Когда новости были особенно плохими, родители перешептывались. Они пытались скрыть их от меня. Я определяла по звукам глубокого вдоха и шлепка руки о раскрытом в ужасе рте, что дела действительно хуже некуда. Мои уши стали моей первой сигнализационной системой. Я научилась различать, как люди ходят легко, а как — порывисто и напряженно. Я первая слышала, когда в квартиру входила новая пара туфель или ботинок. Иногда дружеских. А иногда я слышала тяжелые шаги, и тут же понимала, что беда неминуема.
Под столом было мое убежище. Там я и обитала днями, разговаривая со своей куклой.
— Хочешь кушать,
— Я умираю с голоду. Ты, должно быть, тоже. Но не волнуйся, мама на кухне готовит картофельный суп из кожуры.
— Вот и он. Поешь. Будь хорошей девочкой,
— Прости, сегодня нет хлеба. Пожалуйста, не плачь.

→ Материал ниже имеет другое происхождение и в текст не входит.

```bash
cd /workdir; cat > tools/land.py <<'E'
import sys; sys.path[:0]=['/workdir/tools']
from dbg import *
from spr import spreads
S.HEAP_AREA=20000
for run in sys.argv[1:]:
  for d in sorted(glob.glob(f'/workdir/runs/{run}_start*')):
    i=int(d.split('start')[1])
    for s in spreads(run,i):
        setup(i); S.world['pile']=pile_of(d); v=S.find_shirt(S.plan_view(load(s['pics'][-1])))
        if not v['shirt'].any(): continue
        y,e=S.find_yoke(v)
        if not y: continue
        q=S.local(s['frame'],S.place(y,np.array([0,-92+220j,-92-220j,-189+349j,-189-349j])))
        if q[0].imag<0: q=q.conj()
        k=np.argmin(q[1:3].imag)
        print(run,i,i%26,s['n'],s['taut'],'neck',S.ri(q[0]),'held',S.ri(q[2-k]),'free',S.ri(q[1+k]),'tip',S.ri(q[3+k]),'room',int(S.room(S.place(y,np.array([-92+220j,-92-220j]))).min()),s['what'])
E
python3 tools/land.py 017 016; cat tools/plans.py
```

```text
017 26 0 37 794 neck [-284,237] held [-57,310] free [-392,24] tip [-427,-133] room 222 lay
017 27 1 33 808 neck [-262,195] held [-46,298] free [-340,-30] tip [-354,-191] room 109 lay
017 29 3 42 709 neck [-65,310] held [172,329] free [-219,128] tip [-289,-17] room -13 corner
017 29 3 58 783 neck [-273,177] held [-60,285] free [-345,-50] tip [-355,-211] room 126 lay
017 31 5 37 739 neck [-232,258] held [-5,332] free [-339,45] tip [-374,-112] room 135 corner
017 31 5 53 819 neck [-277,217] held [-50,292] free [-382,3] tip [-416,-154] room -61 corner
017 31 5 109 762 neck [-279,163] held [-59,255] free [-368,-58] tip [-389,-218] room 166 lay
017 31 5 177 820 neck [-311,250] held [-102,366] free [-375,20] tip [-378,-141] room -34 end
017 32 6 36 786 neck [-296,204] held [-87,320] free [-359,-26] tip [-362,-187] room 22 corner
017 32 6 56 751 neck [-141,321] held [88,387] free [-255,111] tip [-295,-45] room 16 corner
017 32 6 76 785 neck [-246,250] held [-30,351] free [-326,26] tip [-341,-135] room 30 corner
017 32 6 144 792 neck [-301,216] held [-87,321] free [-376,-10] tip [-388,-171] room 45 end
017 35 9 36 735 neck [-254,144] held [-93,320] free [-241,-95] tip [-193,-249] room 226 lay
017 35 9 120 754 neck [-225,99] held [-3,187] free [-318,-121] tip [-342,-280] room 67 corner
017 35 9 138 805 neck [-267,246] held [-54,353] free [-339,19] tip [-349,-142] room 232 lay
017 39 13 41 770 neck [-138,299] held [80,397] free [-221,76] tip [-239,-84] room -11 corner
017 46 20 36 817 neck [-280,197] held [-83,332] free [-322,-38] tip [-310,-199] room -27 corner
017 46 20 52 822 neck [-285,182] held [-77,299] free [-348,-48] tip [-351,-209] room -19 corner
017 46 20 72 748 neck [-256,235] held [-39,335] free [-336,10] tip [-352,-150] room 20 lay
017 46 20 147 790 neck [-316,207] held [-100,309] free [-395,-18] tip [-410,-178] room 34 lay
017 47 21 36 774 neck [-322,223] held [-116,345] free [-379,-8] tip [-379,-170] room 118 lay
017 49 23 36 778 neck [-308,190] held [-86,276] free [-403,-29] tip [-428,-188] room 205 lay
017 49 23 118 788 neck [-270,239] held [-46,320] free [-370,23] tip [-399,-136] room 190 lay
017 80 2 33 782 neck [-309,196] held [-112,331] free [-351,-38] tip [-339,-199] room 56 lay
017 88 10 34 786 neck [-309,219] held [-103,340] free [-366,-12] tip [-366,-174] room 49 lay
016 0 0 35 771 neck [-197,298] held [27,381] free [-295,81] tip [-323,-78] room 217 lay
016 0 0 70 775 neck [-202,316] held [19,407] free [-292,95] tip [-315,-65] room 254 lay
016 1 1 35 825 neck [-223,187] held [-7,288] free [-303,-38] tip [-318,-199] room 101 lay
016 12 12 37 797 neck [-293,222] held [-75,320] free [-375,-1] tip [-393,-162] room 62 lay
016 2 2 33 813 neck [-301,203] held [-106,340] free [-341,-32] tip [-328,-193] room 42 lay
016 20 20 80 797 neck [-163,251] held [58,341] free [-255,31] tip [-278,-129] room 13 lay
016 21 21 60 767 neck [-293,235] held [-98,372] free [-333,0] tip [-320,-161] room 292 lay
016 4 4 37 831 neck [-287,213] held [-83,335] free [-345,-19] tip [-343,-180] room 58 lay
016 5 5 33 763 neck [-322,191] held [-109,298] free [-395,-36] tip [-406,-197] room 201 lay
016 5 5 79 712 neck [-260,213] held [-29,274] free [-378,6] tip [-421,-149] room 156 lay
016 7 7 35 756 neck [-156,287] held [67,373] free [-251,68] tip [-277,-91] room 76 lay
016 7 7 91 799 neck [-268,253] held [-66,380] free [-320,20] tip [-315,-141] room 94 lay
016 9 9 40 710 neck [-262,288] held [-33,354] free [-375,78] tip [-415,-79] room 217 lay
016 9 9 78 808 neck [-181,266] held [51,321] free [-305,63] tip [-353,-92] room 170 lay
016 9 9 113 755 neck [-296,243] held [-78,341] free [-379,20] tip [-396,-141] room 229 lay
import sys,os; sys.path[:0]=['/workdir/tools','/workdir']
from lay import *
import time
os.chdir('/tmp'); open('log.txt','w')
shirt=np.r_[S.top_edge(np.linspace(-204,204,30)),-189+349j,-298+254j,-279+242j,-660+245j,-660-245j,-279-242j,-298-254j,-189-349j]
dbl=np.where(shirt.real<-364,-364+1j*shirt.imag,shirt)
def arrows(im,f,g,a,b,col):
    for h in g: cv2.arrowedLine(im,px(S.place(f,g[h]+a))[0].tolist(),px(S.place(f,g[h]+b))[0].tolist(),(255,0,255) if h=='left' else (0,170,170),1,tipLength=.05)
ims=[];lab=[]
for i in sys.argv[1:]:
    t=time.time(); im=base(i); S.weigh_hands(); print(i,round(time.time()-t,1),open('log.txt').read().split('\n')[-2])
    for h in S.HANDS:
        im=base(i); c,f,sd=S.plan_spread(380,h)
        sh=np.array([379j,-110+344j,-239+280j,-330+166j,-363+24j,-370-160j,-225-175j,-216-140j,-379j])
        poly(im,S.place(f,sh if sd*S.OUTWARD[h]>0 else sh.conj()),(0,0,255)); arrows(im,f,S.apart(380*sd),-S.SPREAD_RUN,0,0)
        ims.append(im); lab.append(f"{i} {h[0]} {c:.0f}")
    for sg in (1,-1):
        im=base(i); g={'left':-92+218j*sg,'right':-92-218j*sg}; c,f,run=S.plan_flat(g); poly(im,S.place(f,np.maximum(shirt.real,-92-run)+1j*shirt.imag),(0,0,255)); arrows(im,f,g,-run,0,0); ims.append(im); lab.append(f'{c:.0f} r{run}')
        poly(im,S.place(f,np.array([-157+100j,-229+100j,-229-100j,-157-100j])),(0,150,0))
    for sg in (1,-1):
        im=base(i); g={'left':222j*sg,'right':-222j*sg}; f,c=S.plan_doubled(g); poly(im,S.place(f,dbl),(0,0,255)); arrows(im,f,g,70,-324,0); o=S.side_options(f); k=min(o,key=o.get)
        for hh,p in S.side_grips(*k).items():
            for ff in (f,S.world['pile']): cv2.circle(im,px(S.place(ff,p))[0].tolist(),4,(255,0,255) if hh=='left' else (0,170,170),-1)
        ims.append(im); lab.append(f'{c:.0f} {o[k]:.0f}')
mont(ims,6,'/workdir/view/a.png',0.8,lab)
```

Время от времени я выныривала из-под скатерти и садилась на колени к отцу, Машелу, или устраивалась у матери, Рейзел. Всякий раз, когда в первые дни нашего пребывания в гетто приходил в гости дядя Джеймс — тогда передвигаться по улице было легче, — я забиралась на колени к нему и теребила его кустистые брови. Но обычно я оставалась под столом, потому что у меня не было стула. В четырехкомнатной квартире не хватало места и мебели на всех. В этой пятой квартире 24-го дома по улице Кшижова городка Томашув-Мазовецки мы жили не одни. Евреев сгоняли в полуразрушенные помещения по нескольку семей в одно. В каждой такой квартирке вместо пяти-шести теснились как минимум 20, а то и все 60–70 жителей. В один и тот же туалет ежедневно наведывались по 30–40 человек. Мне приходилось есть и спать под столом, настолько мало было места. Некоторые спали прямо на полу. Мои родители спали на одноместной кровати, прижимаясь друг к другу. Я приходила к ним ночью, разбуженная страшными снами.
Если повезло, ты оказывался в одной квартире с друзьям или родственниками. Если нет, жить приходилось с чужими, порой ненавистными тебе людьми. Я не помню точно, сколько людей поселили вместе с нами и кто они были. Ситуация была настолько нестабильной, что квартира постоянно пополнялась новыми партиями беженцев. Однажды все знакомые лица исчезли. Их исчезновение сопровождалось надрывным шепотом, доносящимся из-за скатерти. Прошло совсем немного времени, прежде чем их заменили другие лица. Возможно, вновь прибывших людей стало даже еще больше. Атмосфера в квартире изменилась, причем только к худшему. В своем убежище под столом я всегда четко это ощущала.
Мы сидели в этой квартирке, как пойманные в банку мыши.
Нацисты создали гетто Томашув-Мазовецки в декабре 1940 года. Евреям было запрещено въезжать в центральную часть этого промышленного города в центральной Польше, в 70 милях к юго-западу от столицы, Варшавы. Они должны были идентифицировать себя как евреев: постоянно носить белую нарукавную повязку с голубой звездой Давида. Невыполнение этого требования каралось смертной казнью.
В качестве одного из первых ограничений немцы отключили нам электроснабжение. Лишение нас света, ключевого компонента современной жизни, стало еще одним взмахом ножниц, медленно и мучительно обрекающим нас на смерть. Канализационной системы тоже не было. Нам было приказано повесить занавески или ширмы на окнах, выходящих на арийские кварталы. Чувство изоляции, изгнанности из внешнего мира усиливалось с каждым новым ограничением. Мало того, что нам больше не полагалось смотреть на польских соседей, нам также было отказано в солнечном свете, мы были отброшены назад в Темные века.
Полякам было приказано закрыть окна, выходящие на гетто, чтобы они не видели, что происходит, и не могли сообщить об этом остальному миру. Важно отметить, что значительное число поляков, проживавших в Томашуве, были ярыми антисемитами. Некоторые из них, возможно, даже получали удовольствие от наших страданий. Занавески, по крайней мере, лишали их и этого удовольствия тоже. Сначала мы с родителями жили у бабушки и дедушки на площади Костюшко, которая до войны считалась довольно престижным районом: площадь находилась в самом сердце коммерческого района города. Сначала гетто состояло из трех секций, и люди могли перемещаться между ними, хотя им и было запрещено покидать внешние границы гетто без специального разрешения. Двенадцать месяцев спустя немцы согнали евреев из двух районов гетто в третий, гораздо меньший по размеру. Этот квартал им было гораздо легче оцепить. Ощущение клаустрофобии усилилось. Нас выгнали из нашего дома на площади Костюшко, и мы были счастливы и благодарны, когда другая семья знакомых приютила нас у себя на улице Кшижова, 24.